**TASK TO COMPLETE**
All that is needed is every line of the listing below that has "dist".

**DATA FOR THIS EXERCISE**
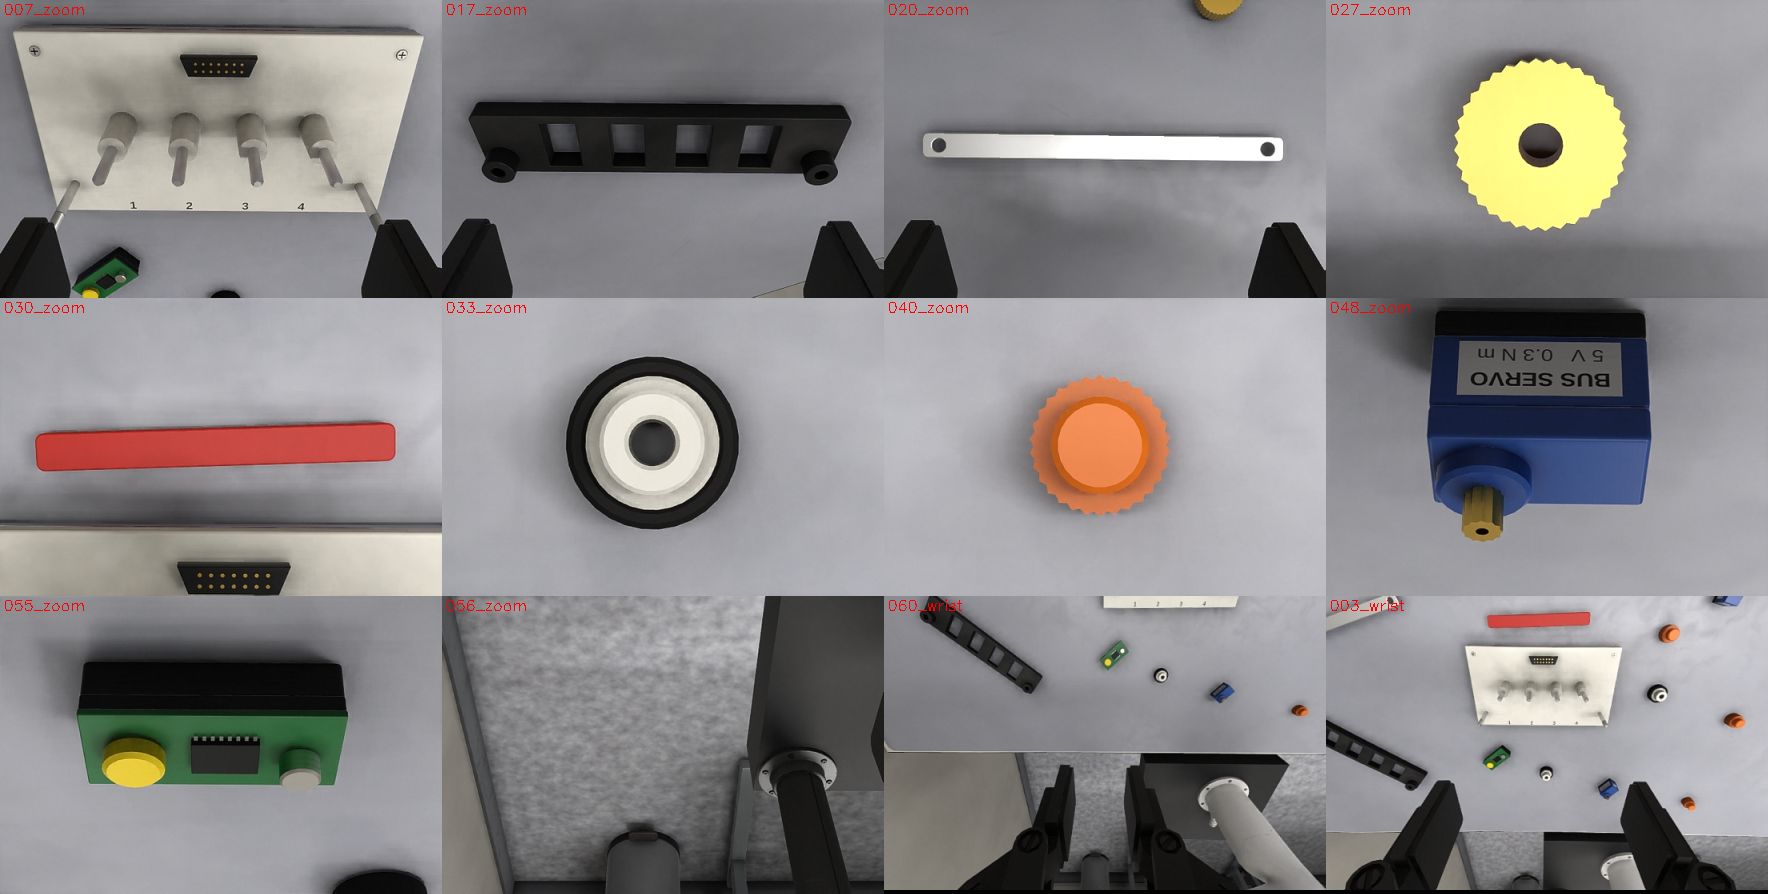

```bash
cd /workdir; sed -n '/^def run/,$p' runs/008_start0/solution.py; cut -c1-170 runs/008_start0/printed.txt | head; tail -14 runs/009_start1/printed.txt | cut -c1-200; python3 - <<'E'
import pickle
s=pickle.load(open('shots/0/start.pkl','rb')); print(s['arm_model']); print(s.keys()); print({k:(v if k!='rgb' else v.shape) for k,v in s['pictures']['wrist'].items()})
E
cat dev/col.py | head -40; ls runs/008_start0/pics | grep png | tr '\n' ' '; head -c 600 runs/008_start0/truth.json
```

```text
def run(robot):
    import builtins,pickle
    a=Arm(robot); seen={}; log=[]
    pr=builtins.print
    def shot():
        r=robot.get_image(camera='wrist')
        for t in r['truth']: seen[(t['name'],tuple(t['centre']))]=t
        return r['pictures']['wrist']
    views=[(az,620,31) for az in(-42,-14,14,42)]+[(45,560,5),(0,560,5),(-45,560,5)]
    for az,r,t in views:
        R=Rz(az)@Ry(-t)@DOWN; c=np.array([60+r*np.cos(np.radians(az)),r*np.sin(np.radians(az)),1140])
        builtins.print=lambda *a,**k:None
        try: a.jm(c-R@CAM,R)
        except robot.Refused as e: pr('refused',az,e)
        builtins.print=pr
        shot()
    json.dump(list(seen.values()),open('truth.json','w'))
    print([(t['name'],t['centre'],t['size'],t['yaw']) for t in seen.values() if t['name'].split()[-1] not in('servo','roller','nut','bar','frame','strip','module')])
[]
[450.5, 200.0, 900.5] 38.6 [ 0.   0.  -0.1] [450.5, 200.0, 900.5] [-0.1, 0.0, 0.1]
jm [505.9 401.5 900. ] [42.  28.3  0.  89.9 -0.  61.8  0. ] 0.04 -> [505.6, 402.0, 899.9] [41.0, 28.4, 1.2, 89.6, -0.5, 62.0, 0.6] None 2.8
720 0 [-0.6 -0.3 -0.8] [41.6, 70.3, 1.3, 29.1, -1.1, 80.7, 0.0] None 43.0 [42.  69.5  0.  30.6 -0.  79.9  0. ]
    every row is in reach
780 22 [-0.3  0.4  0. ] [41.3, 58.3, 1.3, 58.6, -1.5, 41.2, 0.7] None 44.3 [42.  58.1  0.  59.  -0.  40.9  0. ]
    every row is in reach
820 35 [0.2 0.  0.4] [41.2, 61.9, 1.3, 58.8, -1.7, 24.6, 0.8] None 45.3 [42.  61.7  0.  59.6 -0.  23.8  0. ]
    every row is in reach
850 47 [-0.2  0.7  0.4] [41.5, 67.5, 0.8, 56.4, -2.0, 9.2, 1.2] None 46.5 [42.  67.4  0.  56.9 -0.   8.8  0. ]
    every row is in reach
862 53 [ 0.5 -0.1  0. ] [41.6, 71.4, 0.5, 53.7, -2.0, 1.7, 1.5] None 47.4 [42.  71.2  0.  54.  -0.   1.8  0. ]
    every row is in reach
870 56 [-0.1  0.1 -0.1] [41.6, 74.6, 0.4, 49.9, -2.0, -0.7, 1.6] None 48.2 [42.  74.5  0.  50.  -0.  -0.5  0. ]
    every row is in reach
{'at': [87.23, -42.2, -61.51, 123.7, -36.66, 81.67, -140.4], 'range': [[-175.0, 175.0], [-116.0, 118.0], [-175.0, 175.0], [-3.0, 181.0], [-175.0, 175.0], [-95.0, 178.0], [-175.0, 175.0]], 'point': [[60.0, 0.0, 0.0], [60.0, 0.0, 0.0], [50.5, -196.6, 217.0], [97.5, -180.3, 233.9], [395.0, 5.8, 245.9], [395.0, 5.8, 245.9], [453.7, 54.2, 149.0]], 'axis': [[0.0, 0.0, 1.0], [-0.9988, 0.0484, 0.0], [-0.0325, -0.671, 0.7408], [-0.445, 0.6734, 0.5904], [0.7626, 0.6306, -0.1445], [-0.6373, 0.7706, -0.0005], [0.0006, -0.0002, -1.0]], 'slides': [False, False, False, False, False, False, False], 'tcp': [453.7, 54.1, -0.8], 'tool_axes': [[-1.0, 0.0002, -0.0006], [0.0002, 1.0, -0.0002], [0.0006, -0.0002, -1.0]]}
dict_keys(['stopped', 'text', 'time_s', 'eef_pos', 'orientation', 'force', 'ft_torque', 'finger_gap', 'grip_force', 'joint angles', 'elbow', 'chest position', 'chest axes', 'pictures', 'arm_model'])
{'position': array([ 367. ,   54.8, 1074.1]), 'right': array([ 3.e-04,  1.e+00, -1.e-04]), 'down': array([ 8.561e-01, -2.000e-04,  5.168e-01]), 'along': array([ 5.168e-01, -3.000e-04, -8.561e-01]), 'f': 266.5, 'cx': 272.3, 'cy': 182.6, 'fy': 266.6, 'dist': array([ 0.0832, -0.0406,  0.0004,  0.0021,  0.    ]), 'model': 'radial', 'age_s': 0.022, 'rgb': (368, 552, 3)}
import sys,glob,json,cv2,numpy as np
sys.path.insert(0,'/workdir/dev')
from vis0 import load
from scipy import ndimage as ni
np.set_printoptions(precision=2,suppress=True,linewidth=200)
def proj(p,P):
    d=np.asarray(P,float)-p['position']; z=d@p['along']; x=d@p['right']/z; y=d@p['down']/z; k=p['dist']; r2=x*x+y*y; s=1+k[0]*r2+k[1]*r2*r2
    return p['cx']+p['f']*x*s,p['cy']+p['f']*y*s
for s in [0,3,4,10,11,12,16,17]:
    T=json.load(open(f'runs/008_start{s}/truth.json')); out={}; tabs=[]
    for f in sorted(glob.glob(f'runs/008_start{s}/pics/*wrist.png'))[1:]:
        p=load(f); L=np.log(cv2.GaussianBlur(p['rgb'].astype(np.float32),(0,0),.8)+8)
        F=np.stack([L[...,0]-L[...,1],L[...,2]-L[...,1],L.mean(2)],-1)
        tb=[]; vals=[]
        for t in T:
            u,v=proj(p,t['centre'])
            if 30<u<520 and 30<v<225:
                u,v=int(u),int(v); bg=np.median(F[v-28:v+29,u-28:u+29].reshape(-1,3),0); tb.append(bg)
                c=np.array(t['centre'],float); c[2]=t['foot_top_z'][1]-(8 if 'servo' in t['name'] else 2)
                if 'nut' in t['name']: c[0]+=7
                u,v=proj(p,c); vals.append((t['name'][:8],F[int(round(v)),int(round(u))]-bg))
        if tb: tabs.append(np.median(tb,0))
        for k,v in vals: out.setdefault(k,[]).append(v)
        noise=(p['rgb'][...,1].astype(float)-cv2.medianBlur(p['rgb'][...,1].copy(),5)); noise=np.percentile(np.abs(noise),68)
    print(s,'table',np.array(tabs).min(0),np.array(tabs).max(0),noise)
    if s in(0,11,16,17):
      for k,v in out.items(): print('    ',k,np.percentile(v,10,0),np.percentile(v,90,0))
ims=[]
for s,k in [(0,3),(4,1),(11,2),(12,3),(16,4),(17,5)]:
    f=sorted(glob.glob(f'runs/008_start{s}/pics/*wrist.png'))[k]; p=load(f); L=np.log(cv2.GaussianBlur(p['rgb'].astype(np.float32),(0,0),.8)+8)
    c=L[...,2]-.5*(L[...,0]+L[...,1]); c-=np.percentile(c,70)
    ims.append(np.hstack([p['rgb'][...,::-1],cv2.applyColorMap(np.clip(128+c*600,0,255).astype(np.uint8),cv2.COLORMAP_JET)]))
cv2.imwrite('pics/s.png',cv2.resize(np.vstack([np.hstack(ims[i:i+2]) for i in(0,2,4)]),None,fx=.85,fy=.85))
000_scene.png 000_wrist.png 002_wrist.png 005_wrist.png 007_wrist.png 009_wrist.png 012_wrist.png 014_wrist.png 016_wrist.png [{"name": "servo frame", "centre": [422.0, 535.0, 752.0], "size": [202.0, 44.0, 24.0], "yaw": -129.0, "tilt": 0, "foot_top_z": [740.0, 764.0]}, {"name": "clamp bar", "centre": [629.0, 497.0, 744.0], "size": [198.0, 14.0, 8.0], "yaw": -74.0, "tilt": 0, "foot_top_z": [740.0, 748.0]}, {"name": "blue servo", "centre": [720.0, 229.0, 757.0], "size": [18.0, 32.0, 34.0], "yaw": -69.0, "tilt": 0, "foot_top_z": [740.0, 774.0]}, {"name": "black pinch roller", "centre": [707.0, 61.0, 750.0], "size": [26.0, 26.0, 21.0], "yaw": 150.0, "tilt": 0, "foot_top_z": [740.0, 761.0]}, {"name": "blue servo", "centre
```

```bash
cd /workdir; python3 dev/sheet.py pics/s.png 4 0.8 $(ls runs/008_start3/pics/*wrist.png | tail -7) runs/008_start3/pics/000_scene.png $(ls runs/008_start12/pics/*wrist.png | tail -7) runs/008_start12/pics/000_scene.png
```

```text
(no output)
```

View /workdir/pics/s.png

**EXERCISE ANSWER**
{'position': array([ 367. ,   54.8, 1074.1]), 'right': array([ 3.e-04,  1.e+00, -1.e-04]), 'down': array([ 8.561e-01, -2.000e-04,  5.168e-01]), 'along': array([ 5.168e-01, -3.000e-04, -8.561e-01]), 'f': 266.5, 'cx': 272.3, 'cy': 182.6, 'fy': 266.6, 'dist': array([ 0.0832, -0.0406,  0.0004,  0.0021,  0.    ]), 'model': 'radial', 'age_s': 0.022, 'rgb': (368, 552, 3)}
    d=np.asarray(P,float)-p['position']; z=d@p['along']; x=d@p['right']/z; y=d@p['down']/z; k=p['dist']; r2=x*x+y*y; s=1+k[0]*r2+k[1]*r2*r2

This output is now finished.